Muita gente costuma associar a voz e a figura imponente do ator negro Morgan Freeman à figura imaginada do Deus católico - seja pela potência da voz, seja por ele ter encarnado a divindade no filme "Todo Poderoso".
Na música, os ingleses costumavam dizer que "Eric Clapton era Deus" em pichações nas paredes de Londres nos anos 60. Mas não dá para comparar com o que foi visto em São Paulo por dois dias no Auditório do Ibirapuera em 3 e 4 de junho. Ali estava Deus, personalizado na figura icônica de Buddy Guy.
Deus está está se despedindo, mas decidiu encantar súditos e discípulos com sua guitarra Fender Stratocaster e produzi o melhor blues possível, dentro da melhor música que se pode ouvir.
Figura máxima do Best of Blues and Rock, transformou o parque do Ibirapuera, na zona sul de São Paulo, em templo sagrado. A devoção era total. Guy hipnotizou a plateia e indicou como é fácil chegar ao paraíso (que também é um bairro próximo do parque).

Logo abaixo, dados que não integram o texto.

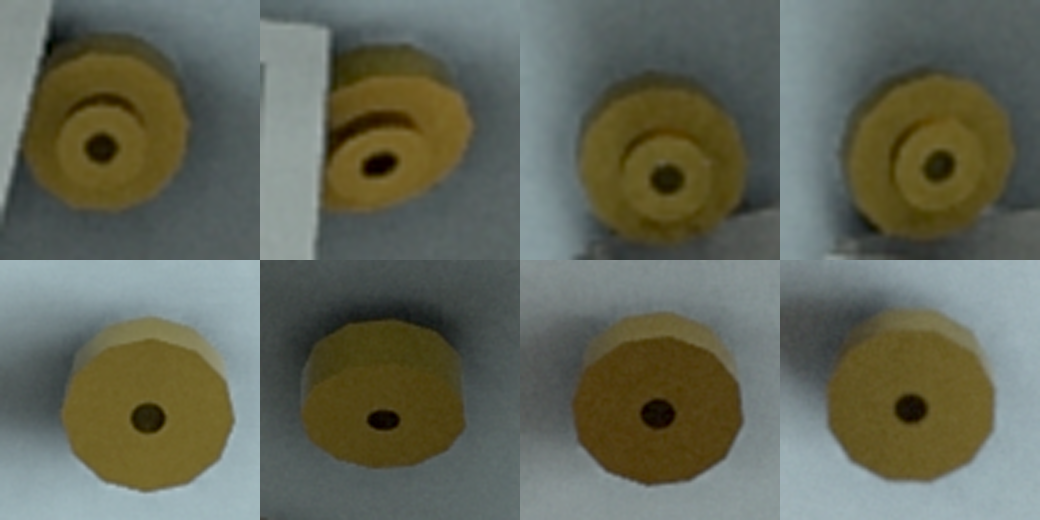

Assim como desfrutar de um show dos Rolling Stones é fazer parte da história ou vê-la desfilando à sua frente, escutar a guitarra cristalina e transbordante de sentimento de Buddy Guy ao vivo, o último gigante vivo dos gigantes do blues, é presenciar uma transformação imediata da realidade ao seu redor. Tudo para, e o som celestial da voz e da guitarra de Deus preenchem todo o espaço.
No dia 3, o sábado de sol que logo ficou frio à noitinha, Buddy Guy escancarou o quanto aquele momento era especial, assim como o carinho que tem - e recebe - do público brasileiro.
O sorriso característico e a força de vontade e resiliência fizeram do mestre figura necessária para simbolizar tudo o que de bom a vida pode oferecer.
Teve blues de primeira, com a maravilhosa "Damn Right, I've Got the Blues"; teve homenagens, como "Sunshine of Your Love", do Cream, e "Voodoo Child", de Jimi Hendrix; o mestre Willie Dixon foi aquinhoado com "I Just Wanna Make Love to You", que também serviu de tributo a Muddy Waters.
E como resistir a uma fileira de clássicos como “(I’m Your) Hoochie Coochie Man”, “Got My Mojo Working”, “She’s Nineteen Years Old” – estas três de Muddy Waters –,”Five Long Years”, “Boom Boom” e “I Just Want to Make Love to You”?
No domingo, 4, a dose foi repetida, com direito a uma grande jam com o guitarrista Tom Morello (ex-Rage Against the Machine e Audioslave), que encerraria a noite, e os filhos Carlise e Greg, que integram a sua comitiva, sendo que a filha tocou om sua banda no festival.
Aos 86 anos de idade, Buddy Guy espantou o mau agouro dos sacripantas que insistem em pregar o etarismo no mundo das artes - velho demais para subir ao palco, novo demais para se aposentar?
Assim como tem sido recorrente a partir do começo de 2022, um show do porte desses é mais uma oportunidade para nos redimir de um longo e doloroso período de isolamento imposto por uma pandemia, a de covid-19. Deus veio e nos abençoou e indicou o caminho para o futuro mais luminoso - e ele passa pelo blues e pelo rock!